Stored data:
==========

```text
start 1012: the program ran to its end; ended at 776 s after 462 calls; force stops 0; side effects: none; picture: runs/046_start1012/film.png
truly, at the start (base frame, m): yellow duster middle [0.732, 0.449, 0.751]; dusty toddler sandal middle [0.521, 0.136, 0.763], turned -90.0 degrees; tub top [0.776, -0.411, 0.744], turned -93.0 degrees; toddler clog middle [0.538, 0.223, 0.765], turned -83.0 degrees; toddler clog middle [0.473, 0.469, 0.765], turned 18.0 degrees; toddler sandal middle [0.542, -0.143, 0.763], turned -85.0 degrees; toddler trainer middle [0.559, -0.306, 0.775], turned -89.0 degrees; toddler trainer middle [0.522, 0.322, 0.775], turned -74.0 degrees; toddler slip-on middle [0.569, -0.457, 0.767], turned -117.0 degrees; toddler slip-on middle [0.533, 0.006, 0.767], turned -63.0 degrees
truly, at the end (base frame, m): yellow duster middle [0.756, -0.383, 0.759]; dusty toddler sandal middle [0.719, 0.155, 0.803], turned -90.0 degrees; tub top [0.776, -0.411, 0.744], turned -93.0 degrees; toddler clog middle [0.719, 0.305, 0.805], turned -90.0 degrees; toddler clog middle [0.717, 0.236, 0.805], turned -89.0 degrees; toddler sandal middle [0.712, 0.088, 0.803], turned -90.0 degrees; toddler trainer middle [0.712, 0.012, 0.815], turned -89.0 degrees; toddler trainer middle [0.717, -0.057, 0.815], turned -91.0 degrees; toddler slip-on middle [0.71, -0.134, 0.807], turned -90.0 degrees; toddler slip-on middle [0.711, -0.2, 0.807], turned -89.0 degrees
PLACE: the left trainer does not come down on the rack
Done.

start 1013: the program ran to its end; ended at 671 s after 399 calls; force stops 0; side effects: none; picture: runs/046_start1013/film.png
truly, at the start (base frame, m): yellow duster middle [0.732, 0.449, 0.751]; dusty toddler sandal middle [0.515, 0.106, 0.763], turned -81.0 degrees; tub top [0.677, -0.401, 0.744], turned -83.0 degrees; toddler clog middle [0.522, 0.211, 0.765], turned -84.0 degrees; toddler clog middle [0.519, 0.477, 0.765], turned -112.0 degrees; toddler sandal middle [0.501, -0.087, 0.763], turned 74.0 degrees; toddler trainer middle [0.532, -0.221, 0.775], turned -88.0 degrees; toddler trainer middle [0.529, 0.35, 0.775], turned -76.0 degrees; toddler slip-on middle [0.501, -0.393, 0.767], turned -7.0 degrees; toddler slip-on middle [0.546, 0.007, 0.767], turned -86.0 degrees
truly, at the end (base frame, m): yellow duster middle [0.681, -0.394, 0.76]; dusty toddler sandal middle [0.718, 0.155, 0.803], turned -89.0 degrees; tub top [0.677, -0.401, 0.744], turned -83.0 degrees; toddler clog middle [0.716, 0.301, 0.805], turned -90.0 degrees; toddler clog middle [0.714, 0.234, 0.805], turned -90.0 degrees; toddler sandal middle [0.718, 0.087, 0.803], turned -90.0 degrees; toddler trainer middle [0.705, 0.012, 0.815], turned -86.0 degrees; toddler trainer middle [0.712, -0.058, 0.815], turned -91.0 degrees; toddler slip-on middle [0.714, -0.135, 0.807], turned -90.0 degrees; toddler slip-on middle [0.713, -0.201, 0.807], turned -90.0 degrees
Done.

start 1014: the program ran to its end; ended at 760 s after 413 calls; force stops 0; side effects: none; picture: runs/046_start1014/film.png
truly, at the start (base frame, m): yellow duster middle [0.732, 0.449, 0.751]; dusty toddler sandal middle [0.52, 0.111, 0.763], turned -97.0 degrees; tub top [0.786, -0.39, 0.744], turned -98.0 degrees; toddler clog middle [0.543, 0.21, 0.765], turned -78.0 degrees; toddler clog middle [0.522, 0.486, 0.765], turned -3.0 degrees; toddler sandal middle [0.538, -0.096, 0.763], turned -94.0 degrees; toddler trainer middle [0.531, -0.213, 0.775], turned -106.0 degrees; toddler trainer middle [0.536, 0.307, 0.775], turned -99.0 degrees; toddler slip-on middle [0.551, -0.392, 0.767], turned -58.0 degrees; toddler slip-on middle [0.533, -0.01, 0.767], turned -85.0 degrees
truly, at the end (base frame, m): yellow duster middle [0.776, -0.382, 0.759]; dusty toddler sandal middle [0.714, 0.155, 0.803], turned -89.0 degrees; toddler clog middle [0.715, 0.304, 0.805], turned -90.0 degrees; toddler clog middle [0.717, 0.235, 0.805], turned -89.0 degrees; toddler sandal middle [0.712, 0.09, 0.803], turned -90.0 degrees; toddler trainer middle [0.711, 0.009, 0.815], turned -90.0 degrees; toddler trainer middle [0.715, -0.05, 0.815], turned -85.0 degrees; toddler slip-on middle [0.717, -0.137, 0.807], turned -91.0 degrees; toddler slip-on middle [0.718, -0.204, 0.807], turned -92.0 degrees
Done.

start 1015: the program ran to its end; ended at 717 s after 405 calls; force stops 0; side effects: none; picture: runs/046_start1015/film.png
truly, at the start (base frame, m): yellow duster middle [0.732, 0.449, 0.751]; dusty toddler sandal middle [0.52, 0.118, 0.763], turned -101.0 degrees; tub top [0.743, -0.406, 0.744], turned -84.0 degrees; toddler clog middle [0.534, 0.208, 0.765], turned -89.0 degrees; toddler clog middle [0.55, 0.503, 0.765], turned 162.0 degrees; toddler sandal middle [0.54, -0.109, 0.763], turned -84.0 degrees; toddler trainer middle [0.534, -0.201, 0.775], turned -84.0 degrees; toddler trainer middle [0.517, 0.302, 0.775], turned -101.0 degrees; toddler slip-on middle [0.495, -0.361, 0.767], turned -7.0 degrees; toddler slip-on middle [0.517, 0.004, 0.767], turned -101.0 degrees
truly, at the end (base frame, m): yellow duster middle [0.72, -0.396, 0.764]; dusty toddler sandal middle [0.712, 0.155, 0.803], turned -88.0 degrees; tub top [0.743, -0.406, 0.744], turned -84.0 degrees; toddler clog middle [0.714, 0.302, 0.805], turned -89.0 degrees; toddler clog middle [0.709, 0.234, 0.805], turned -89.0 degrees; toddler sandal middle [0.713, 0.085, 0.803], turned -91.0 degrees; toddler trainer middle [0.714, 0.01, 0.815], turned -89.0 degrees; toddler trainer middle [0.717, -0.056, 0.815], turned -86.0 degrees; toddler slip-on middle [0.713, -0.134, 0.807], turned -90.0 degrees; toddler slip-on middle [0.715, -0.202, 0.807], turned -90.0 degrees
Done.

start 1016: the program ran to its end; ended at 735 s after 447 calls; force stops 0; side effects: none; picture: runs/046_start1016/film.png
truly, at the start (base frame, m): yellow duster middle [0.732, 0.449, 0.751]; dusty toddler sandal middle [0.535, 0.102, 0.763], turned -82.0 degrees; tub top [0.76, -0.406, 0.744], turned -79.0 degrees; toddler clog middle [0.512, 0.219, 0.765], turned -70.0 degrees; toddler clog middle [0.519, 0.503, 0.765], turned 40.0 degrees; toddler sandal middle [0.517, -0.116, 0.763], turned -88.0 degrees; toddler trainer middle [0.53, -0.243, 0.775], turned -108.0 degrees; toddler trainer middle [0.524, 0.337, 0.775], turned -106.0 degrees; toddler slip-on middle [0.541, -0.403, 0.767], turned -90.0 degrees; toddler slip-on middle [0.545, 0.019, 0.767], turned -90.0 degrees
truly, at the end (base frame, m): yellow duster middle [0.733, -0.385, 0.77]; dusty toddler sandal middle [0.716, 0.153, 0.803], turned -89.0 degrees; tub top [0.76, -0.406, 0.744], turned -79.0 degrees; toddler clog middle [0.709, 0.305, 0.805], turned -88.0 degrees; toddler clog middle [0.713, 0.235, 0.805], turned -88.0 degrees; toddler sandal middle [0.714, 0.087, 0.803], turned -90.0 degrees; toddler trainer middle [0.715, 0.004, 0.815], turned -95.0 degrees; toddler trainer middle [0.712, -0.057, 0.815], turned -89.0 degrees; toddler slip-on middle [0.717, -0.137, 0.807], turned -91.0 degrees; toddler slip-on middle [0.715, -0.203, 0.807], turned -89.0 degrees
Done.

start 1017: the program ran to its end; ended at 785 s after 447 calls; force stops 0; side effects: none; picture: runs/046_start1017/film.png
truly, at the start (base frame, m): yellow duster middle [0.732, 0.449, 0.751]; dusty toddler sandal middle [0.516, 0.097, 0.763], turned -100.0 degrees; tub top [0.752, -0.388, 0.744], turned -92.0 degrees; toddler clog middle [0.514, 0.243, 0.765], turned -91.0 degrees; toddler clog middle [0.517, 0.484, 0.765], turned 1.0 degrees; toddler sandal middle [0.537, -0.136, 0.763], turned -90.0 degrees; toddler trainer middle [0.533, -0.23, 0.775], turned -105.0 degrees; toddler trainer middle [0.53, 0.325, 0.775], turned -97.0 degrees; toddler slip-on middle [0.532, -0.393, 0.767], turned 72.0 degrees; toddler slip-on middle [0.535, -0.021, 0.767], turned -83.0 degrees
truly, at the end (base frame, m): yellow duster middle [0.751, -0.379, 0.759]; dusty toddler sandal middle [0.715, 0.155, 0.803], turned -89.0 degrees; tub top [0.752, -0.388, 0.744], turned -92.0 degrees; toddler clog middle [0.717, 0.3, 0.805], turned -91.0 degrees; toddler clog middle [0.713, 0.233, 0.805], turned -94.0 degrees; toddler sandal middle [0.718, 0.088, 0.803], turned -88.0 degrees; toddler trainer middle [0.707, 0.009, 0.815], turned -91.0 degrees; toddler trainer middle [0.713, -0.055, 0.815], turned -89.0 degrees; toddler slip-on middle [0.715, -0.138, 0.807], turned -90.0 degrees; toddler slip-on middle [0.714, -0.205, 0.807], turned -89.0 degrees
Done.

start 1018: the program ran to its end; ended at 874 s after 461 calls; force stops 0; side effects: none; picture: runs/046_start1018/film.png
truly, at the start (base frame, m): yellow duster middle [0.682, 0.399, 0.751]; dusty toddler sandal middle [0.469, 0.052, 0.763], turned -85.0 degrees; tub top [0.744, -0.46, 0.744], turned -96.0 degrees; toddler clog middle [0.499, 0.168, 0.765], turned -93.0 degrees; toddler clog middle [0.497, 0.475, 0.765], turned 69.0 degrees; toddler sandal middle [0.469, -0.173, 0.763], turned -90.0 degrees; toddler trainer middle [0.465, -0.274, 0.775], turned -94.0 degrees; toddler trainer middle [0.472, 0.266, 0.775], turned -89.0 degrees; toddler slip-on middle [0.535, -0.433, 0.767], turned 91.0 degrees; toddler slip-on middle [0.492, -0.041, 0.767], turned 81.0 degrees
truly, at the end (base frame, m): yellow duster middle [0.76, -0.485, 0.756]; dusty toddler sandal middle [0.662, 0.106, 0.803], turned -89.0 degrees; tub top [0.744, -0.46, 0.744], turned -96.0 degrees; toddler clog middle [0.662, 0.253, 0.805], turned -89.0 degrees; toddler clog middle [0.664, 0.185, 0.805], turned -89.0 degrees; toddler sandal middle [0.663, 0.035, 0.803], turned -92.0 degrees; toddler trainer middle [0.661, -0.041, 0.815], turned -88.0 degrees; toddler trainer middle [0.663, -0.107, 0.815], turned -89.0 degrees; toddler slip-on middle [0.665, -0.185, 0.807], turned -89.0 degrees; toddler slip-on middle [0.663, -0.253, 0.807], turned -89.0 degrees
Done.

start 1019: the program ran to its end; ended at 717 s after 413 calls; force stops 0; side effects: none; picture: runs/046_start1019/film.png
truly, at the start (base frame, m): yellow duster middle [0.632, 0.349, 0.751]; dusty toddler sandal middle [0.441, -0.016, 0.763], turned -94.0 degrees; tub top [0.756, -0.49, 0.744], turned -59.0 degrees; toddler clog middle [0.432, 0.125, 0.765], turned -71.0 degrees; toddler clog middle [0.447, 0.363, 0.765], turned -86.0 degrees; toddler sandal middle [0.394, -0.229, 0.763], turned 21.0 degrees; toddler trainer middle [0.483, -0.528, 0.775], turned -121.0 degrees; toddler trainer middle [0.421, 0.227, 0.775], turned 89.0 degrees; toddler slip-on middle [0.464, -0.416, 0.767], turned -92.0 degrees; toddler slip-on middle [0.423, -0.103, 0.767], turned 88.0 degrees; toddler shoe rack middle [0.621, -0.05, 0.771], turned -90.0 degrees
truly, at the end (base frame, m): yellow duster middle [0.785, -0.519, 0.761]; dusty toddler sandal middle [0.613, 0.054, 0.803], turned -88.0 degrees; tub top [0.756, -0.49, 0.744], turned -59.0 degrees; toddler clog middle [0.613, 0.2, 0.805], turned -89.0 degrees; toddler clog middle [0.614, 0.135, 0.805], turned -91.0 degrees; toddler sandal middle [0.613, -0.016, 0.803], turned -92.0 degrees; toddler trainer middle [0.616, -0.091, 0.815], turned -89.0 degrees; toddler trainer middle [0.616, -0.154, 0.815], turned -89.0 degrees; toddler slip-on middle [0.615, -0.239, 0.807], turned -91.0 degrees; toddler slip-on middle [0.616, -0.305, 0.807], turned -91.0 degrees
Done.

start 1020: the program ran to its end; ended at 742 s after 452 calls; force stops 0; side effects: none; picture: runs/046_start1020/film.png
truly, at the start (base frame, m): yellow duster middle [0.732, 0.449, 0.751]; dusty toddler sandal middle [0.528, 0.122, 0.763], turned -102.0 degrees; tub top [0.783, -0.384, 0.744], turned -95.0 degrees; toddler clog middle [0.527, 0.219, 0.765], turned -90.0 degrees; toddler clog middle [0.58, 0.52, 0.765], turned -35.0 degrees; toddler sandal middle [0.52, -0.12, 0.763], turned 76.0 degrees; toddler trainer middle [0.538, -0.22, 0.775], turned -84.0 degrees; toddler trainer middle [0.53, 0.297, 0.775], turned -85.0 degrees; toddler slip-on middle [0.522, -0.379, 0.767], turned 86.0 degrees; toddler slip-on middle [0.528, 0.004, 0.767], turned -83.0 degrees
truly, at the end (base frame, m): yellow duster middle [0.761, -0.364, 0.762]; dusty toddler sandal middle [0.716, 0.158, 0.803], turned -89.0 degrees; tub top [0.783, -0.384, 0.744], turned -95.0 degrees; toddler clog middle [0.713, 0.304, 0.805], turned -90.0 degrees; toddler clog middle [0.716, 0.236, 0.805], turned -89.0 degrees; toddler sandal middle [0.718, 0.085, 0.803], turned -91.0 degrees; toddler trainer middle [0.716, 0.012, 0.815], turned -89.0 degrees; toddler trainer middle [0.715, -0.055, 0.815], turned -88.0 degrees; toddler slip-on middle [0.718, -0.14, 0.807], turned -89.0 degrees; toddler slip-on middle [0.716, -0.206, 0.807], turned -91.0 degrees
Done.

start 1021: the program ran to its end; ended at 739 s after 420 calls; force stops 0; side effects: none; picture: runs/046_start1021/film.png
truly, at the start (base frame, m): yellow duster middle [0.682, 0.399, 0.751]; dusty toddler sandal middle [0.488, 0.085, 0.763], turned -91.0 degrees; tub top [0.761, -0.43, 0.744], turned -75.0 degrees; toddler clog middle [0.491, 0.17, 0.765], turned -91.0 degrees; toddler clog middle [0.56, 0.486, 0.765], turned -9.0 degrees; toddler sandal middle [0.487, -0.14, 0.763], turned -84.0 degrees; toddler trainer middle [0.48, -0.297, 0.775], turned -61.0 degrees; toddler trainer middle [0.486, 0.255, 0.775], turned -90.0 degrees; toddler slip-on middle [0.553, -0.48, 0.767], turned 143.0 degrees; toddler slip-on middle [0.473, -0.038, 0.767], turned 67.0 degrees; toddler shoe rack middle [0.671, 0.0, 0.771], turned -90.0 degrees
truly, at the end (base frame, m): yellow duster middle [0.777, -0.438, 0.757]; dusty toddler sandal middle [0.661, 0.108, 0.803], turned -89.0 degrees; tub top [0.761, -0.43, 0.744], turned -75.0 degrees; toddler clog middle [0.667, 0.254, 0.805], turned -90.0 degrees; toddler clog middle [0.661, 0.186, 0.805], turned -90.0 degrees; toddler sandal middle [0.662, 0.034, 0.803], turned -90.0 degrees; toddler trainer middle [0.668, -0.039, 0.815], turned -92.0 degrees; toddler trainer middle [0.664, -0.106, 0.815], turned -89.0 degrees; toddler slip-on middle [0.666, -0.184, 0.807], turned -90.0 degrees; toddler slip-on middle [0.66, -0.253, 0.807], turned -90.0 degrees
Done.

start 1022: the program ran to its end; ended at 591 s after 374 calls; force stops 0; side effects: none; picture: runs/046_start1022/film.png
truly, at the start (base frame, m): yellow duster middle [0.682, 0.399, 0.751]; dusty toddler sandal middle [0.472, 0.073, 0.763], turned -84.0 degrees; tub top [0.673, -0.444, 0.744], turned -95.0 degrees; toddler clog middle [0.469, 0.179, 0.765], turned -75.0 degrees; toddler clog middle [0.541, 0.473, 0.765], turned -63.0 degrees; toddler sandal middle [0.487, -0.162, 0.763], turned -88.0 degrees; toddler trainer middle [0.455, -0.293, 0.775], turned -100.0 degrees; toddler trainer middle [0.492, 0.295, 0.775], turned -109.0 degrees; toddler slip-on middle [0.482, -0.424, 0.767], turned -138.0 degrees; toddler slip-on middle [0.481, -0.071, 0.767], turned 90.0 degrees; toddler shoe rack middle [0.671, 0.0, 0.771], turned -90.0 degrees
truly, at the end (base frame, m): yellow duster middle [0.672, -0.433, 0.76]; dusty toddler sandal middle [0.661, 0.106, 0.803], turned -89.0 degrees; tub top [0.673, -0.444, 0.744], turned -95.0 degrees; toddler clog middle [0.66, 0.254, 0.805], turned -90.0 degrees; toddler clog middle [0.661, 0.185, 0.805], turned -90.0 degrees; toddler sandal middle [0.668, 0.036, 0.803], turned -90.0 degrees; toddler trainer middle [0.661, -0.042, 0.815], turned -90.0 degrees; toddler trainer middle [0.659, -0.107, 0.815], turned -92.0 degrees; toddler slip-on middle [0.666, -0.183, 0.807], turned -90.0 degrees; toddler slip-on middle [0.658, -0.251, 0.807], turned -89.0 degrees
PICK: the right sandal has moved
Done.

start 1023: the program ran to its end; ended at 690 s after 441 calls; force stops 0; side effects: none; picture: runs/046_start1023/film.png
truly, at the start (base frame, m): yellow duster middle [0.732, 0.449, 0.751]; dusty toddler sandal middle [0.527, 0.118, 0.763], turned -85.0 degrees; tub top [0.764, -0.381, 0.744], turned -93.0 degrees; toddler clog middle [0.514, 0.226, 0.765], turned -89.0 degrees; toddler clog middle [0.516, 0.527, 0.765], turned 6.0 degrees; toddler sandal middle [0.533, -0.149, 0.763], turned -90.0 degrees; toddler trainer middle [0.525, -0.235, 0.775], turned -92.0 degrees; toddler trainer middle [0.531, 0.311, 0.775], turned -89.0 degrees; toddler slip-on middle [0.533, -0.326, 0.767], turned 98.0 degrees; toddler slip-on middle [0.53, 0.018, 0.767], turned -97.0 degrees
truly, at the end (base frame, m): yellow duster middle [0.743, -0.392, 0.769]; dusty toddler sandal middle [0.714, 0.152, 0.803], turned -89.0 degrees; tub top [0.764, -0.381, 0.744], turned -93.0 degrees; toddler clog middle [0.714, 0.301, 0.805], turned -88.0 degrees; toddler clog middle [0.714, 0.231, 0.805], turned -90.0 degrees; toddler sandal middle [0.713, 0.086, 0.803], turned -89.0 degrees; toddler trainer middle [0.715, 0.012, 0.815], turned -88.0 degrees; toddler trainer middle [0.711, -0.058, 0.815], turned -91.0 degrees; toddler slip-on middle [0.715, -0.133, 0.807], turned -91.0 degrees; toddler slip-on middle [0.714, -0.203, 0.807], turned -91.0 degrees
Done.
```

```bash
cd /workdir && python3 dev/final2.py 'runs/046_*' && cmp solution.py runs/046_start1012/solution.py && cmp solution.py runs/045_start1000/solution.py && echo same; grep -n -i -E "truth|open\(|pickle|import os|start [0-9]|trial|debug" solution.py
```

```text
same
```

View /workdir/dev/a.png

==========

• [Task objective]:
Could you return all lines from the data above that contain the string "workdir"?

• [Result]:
cd /workdir && python3 dev/final2.py 'runs/046_*' && cmp solution.py runs/046_start1012/solution.py && cmp solution.py runs/045_start1000/solution.py && echo same; grep -n -i -E "truth|open\(|pickle|import os|start [0-9]|trial|debug" solution.py
View /workdir/dev/a.png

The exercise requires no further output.